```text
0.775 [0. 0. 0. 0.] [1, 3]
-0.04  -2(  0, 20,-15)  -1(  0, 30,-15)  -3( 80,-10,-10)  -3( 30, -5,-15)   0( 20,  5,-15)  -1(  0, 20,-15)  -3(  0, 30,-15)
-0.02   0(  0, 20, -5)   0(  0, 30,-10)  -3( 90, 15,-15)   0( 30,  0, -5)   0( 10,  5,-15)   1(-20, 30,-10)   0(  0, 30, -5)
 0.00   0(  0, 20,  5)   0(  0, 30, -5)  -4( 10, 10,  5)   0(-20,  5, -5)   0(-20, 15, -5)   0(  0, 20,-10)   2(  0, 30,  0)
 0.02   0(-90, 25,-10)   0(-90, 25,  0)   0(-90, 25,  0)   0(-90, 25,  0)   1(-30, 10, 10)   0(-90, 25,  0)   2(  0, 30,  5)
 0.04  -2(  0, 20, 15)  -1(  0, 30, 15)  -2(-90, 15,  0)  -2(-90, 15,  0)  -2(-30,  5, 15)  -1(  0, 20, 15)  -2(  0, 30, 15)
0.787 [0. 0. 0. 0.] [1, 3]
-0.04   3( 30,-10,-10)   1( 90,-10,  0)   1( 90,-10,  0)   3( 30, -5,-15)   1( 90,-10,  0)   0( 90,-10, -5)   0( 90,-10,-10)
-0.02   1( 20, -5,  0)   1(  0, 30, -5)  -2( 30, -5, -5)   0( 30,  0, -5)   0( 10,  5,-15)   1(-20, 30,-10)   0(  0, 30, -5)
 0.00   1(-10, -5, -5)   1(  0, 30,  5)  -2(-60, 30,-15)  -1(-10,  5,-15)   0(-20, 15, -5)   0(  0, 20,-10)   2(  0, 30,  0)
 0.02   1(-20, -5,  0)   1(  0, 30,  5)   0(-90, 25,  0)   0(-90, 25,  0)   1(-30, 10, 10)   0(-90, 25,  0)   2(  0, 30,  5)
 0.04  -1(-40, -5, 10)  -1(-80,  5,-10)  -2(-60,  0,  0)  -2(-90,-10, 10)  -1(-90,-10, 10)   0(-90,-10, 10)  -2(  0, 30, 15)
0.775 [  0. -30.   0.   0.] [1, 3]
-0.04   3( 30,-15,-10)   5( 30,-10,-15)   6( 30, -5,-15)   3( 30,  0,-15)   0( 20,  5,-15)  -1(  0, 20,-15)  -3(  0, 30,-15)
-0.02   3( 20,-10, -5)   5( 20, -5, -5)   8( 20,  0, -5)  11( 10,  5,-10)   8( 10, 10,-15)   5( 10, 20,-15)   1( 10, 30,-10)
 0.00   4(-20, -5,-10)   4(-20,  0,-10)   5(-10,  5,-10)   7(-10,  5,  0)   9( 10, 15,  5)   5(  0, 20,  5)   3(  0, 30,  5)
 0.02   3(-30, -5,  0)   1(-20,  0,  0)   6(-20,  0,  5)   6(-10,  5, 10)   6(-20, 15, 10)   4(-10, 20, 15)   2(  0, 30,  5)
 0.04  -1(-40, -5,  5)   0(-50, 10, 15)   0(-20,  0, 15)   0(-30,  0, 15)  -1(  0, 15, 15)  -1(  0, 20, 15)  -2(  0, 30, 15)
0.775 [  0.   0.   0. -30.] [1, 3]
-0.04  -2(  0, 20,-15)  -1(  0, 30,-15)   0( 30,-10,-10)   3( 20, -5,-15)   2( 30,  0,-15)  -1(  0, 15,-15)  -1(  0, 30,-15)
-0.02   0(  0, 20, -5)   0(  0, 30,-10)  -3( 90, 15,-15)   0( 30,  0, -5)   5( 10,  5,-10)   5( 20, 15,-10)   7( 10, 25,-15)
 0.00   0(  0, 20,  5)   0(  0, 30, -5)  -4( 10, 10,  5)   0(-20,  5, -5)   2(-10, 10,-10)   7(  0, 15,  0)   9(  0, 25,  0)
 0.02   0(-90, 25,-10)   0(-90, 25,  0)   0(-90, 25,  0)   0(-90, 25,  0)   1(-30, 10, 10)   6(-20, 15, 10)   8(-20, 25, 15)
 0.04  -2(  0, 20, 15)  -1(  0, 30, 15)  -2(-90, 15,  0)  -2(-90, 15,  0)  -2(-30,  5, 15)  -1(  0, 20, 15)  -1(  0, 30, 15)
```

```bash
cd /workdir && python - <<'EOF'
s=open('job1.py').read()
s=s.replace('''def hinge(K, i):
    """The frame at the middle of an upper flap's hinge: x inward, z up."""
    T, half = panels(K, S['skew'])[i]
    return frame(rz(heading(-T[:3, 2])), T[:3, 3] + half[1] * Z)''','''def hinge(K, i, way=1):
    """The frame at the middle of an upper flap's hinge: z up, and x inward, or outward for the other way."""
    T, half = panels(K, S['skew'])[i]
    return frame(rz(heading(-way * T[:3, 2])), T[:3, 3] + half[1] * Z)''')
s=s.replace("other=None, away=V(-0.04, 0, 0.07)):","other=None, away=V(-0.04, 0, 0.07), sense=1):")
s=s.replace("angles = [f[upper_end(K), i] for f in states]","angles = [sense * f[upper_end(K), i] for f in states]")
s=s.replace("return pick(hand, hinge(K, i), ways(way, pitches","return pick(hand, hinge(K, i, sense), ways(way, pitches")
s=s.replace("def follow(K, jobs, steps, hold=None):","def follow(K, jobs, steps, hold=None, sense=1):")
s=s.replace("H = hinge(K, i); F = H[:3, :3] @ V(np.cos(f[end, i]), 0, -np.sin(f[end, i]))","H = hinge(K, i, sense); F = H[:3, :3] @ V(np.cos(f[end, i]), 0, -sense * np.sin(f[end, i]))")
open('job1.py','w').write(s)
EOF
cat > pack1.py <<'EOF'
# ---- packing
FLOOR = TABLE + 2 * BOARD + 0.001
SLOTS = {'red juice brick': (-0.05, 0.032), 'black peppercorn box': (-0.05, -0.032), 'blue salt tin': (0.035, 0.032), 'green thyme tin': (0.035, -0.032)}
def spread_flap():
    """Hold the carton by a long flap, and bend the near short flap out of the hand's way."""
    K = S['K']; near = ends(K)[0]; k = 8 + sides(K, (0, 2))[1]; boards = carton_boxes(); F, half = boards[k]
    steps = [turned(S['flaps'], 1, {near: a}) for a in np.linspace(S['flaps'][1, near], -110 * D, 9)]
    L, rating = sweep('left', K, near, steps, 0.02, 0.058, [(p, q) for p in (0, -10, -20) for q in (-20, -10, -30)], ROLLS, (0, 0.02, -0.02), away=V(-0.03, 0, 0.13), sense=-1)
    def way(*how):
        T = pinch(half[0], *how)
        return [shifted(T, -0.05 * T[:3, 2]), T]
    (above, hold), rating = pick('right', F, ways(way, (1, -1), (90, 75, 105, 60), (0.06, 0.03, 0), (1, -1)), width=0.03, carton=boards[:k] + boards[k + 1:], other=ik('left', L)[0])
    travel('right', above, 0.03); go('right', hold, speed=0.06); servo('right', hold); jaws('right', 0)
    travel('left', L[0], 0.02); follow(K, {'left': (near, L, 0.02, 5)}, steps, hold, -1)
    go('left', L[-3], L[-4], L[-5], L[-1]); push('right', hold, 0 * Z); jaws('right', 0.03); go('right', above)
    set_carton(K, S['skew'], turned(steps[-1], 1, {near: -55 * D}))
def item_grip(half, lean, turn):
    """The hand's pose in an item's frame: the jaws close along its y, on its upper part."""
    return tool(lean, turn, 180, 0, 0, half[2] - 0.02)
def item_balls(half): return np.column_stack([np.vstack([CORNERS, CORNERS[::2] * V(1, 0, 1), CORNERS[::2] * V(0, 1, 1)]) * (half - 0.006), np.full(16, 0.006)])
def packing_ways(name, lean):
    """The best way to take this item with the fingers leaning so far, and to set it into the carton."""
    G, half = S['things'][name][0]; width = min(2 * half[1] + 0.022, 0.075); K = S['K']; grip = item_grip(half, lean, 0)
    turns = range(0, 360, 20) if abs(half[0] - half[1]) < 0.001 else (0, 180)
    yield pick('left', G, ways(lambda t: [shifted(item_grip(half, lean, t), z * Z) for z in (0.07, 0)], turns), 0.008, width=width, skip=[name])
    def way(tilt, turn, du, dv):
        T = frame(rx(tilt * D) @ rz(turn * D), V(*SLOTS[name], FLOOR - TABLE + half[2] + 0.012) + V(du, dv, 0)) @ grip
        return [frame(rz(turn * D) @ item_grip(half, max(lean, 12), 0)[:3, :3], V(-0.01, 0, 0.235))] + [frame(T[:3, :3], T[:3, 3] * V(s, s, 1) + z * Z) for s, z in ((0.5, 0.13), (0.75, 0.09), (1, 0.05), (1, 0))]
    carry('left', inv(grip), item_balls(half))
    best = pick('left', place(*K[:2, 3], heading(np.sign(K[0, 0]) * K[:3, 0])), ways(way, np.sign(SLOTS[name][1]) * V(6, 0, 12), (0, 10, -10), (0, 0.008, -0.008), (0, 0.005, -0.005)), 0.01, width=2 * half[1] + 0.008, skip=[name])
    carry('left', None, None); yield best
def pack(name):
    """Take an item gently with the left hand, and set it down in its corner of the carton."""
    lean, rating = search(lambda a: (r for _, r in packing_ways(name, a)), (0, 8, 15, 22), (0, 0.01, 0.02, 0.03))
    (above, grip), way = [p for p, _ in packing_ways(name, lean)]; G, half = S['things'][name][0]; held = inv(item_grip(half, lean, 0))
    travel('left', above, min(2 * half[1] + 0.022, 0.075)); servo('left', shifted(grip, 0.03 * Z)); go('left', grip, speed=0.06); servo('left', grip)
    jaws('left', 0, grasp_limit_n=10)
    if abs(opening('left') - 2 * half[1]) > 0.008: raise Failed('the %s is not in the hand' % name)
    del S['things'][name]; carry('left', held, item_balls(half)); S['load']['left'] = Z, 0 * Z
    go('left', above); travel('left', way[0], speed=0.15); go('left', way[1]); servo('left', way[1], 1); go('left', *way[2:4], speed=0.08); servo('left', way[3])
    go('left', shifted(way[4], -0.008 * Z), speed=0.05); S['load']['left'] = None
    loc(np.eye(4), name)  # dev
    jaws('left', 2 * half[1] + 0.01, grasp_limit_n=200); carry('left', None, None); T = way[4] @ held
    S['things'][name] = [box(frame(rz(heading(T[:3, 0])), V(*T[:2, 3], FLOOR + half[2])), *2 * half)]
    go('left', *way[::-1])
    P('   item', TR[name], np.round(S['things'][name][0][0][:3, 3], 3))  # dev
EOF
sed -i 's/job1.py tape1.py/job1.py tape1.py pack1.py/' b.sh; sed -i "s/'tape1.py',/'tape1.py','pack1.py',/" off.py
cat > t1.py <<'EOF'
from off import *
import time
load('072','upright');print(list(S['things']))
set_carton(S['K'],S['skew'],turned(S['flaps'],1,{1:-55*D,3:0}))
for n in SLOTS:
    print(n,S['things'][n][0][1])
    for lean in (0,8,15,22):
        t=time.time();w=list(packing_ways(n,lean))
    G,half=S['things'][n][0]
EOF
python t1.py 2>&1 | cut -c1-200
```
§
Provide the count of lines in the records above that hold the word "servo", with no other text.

3